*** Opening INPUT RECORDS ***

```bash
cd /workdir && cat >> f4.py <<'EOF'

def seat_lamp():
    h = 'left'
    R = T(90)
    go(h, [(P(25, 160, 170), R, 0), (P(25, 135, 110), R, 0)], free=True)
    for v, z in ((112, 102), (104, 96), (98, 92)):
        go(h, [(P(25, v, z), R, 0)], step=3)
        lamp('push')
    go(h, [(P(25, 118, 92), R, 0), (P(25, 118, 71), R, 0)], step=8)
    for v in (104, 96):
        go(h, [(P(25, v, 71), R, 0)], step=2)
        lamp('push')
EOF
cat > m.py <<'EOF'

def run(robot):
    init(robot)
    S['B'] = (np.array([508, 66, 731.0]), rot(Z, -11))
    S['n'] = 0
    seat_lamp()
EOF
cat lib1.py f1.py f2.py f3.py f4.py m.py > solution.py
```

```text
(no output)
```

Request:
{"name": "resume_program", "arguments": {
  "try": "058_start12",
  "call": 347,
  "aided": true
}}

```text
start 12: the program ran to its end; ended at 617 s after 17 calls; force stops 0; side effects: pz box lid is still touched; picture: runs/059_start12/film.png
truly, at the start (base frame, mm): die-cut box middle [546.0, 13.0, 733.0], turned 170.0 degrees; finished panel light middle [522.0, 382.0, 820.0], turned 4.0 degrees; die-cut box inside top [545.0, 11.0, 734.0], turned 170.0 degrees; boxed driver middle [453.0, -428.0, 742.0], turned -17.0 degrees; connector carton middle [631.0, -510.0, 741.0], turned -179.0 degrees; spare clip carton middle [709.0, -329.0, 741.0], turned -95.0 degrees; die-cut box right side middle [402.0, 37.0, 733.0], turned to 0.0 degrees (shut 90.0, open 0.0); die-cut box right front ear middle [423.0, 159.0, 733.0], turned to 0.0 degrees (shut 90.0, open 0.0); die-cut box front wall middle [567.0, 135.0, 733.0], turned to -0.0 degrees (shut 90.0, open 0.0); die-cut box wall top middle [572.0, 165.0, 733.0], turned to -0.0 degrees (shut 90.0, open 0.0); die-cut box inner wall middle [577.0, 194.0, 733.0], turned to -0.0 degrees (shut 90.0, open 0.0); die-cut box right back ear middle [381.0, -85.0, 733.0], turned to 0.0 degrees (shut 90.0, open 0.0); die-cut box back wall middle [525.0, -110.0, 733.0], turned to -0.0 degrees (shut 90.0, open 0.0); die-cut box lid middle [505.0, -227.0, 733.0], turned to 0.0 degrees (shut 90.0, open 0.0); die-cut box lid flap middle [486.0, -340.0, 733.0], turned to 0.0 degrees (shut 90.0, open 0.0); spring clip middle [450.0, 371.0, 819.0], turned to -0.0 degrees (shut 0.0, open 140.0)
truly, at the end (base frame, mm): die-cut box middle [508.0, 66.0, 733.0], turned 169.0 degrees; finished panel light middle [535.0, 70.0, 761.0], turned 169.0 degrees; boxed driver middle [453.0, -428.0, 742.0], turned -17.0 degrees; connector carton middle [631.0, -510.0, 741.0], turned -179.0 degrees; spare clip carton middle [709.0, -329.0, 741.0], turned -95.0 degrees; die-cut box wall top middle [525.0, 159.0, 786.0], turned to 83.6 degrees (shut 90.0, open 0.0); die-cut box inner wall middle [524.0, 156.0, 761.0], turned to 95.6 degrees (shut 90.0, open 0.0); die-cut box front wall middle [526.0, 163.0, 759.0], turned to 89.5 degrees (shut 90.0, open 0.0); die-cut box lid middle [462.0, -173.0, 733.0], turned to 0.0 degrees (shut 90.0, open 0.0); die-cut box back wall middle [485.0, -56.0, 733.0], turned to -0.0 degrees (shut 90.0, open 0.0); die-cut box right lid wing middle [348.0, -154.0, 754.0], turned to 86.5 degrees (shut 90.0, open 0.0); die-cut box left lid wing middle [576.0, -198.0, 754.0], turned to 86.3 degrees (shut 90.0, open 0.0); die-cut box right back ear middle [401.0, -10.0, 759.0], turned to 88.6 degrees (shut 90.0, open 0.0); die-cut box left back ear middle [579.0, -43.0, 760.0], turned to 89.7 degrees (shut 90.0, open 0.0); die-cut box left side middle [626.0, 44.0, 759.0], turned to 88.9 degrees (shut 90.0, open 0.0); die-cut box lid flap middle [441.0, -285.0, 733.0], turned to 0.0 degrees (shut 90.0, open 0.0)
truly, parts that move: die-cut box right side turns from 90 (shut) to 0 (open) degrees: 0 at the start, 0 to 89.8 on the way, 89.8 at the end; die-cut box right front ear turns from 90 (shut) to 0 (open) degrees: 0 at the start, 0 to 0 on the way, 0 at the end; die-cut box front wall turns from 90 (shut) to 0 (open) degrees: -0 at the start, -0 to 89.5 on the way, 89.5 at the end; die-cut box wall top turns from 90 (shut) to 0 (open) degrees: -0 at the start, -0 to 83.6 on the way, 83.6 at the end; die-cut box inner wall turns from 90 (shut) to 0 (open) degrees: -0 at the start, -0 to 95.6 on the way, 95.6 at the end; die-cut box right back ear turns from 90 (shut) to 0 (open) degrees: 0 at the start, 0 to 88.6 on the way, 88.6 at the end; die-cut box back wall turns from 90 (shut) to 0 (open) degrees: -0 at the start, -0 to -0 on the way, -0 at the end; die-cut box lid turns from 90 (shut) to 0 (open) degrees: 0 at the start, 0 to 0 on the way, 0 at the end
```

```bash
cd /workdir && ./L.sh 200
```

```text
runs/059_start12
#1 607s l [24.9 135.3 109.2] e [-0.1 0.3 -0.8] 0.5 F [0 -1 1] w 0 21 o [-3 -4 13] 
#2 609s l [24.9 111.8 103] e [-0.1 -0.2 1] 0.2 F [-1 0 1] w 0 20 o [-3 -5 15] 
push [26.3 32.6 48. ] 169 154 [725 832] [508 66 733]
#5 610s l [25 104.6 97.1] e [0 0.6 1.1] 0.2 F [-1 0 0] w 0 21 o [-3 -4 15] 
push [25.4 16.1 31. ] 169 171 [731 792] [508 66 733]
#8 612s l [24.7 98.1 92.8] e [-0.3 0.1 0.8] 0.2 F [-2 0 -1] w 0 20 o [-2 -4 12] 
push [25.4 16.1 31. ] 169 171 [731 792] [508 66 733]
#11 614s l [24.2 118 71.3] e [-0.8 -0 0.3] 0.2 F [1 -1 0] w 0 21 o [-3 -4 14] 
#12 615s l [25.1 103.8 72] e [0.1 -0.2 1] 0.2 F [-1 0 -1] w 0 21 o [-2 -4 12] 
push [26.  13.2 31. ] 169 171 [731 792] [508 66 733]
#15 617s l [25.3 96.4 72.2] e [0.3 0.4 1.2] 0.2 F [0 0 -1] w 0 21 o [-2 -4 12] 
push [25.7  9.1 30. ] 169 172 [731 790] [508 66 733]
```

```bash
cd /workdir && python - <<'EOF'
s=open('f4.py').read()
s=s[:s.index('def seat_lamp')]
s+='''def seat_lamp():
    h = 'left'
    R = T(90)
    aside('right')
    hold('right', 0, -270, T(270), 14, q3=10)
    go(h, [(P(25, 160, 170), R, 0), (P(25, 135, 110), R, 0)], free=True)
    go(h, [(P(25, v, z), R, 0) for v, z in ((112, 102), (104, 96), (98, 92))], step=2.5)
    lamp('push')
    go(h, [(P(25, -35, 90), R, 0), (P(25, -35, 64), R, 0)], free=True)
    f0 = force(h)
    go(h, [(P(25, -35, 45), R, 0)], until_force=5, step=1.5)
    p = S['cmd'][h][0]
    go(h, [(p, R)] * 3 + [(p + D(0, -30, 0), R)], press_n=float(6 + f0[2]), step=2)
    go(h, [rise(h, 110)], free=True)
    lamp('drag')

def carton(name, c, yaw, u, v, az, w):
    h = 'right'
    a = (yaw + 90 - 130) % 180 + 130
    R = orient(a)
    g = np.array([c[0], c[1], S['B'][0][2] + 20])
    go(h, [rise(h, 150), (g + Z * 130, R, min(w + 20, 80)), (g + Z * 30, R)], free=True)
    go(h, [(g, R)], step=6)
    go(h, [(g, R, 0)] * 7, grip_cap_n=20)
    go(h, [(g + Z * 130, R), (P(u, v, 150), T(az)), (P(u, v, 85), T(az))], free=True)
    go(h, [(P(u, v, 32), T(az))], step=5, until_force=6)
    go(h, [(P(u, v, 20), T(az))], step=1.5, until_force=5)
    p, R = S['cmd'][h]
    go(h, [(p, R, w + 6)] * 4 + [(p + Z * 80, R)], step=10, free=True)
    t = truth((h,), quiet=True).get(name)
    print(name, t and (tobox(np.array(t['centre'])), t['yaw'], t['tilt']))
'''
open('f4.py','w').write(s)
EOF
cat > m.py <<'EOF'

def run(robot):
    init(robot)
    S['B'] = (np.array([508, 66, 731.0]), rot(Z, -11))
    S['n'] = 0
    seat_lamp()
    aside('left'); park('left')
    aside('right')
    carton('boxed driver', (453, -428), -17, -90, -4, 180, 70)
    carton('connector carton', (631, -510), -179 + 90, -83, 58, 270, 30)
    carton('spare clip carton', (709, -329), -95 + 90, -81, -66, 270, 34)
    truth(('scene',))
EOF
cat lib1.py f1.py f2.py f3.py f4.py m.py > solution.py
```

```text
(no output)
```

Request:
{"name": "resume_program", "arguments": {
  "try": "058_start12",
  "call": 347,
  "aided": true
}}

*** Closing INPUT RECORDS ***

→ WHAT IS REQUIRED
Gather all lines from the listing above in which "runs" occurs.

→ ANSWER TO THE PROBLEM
start 12: the program ran to its end; ended at 617 s after 17 calls; force stops 0; side effects: pz box lid is still touched; picture: runs/059_start12/film.png
runs/059_start12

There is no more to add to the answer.